Tyrosine residues are oxidised by iodide ions during Iodination in the Colloid.

Then iodinated thyroglobulin is conjugated, and endocytosed.

In the follicular cell, This complex undergoes proteolysis to form T3 and T4, which are released by MCT transported into blood.

60
Q

What is the structure of the thyroid gland?

A

There is a follicle filled with colloid substance, containing thyroglobulin.

Thryoglobulin is large complex with tyrosine residues, which undergoes iodination, conjugation and endocytosis.

Follicular cells form a spherical cavity delimiting the colloid follicle.

61
Q

How are hydrophilic and hydrophobic hormones transported?

A

Lipophilic hormones are poorly soluble in blood plasma - so will be transported by binding within plasma albumins/globulins.

BUT only free fraction is biologically active.

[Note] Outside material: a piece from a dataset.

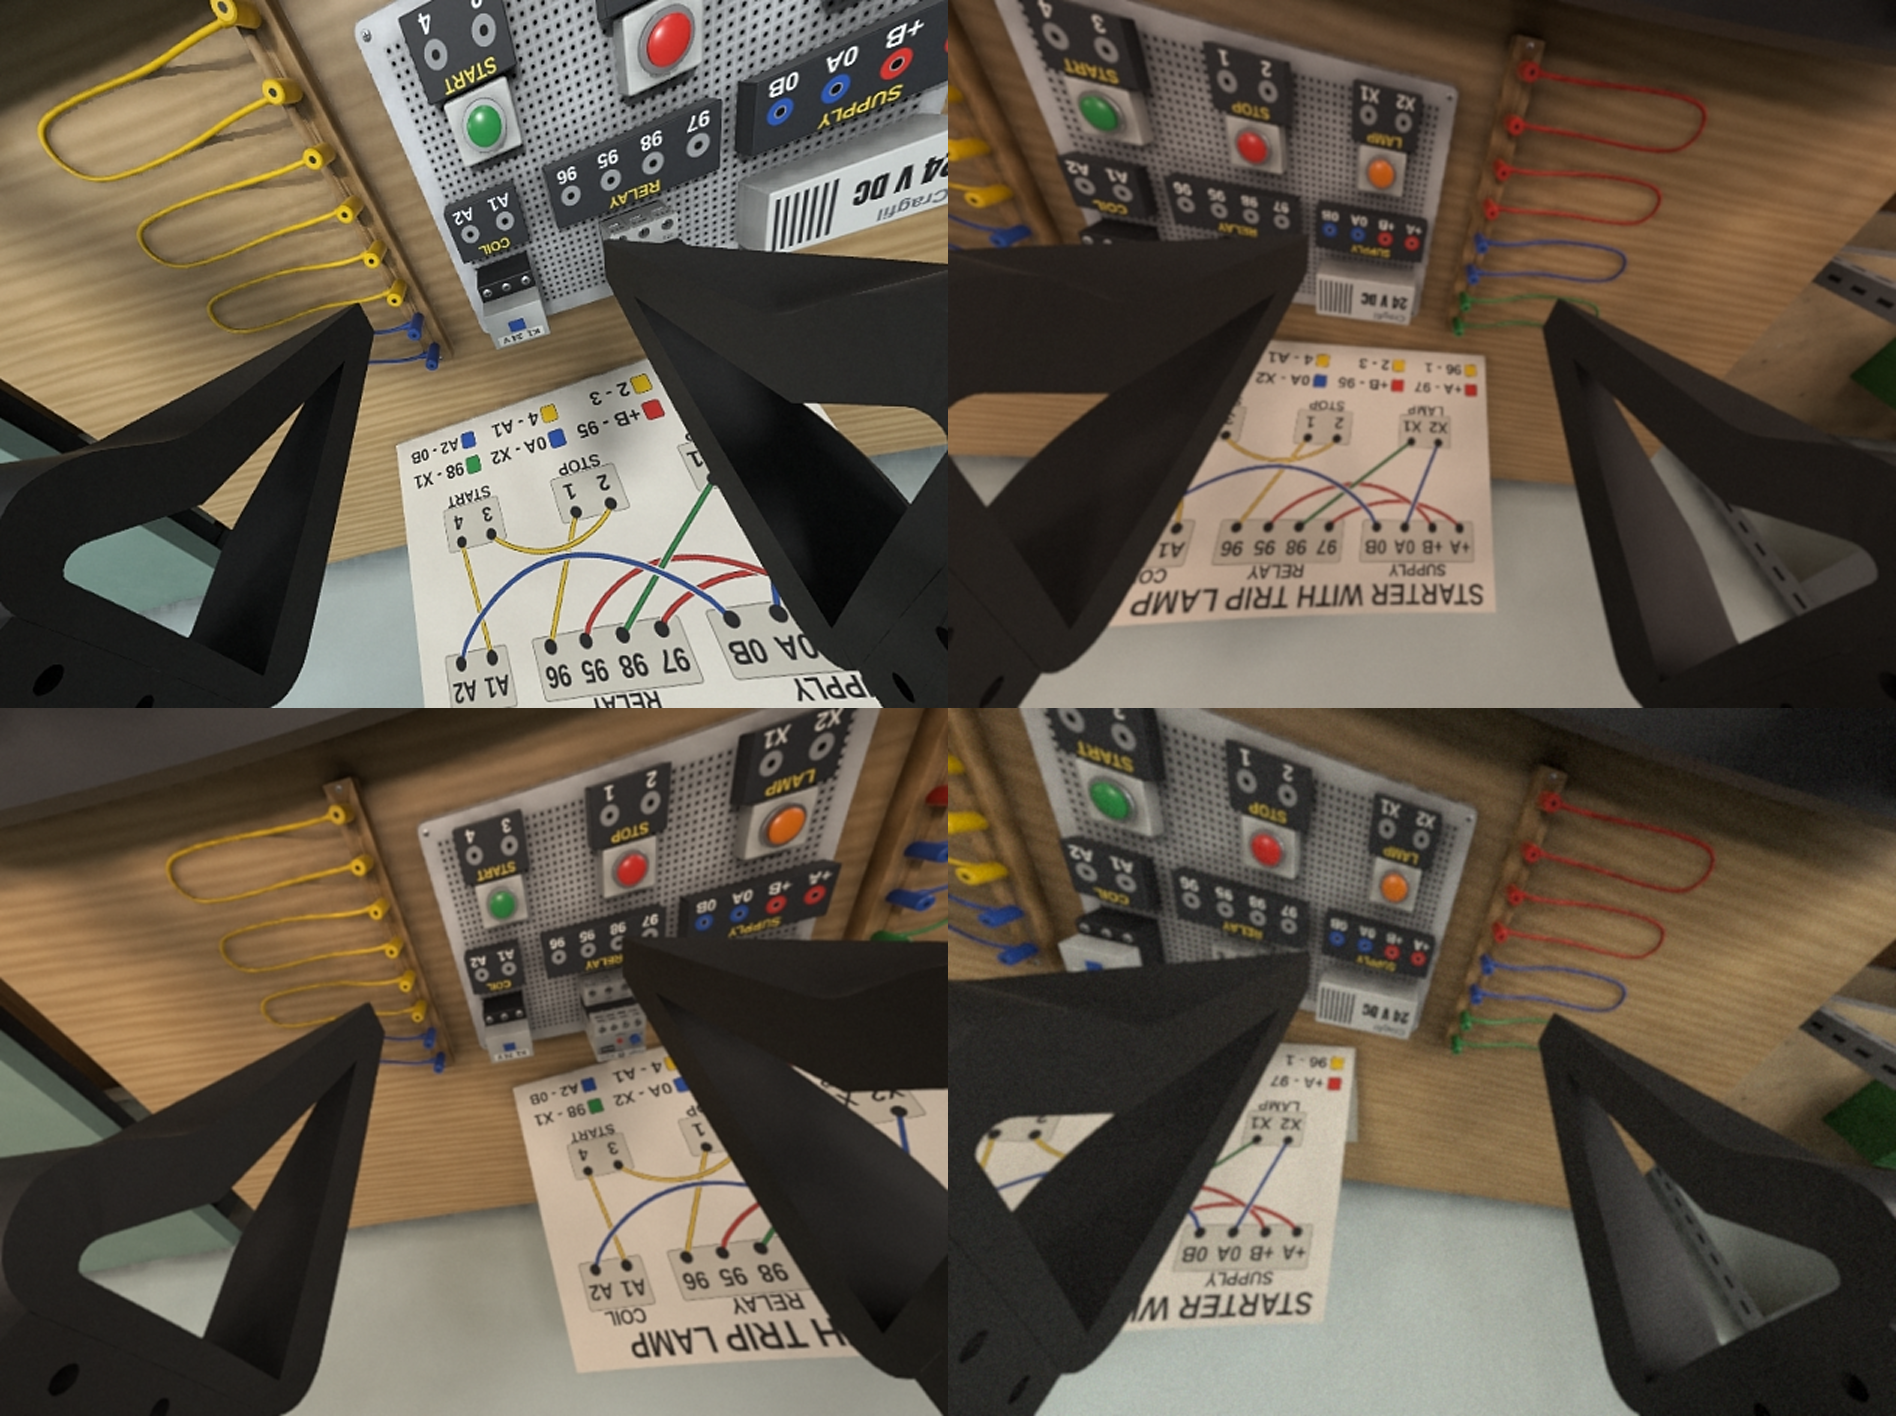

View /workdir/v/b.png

Hydrophilic hormones are soluble, so transported freely.

62
Q

What are the targets of lipophilic and hydrophilic hormones?

A

Hydrophilic hormones do not cross PM, but rather act on PM receptors.

This tends to result in modification/phosphorylation of existing proteins.

Lipophilic hormones cross the PM to act on intracellular receptors.
This tends to lead to gene activation and synthesis of new proteins.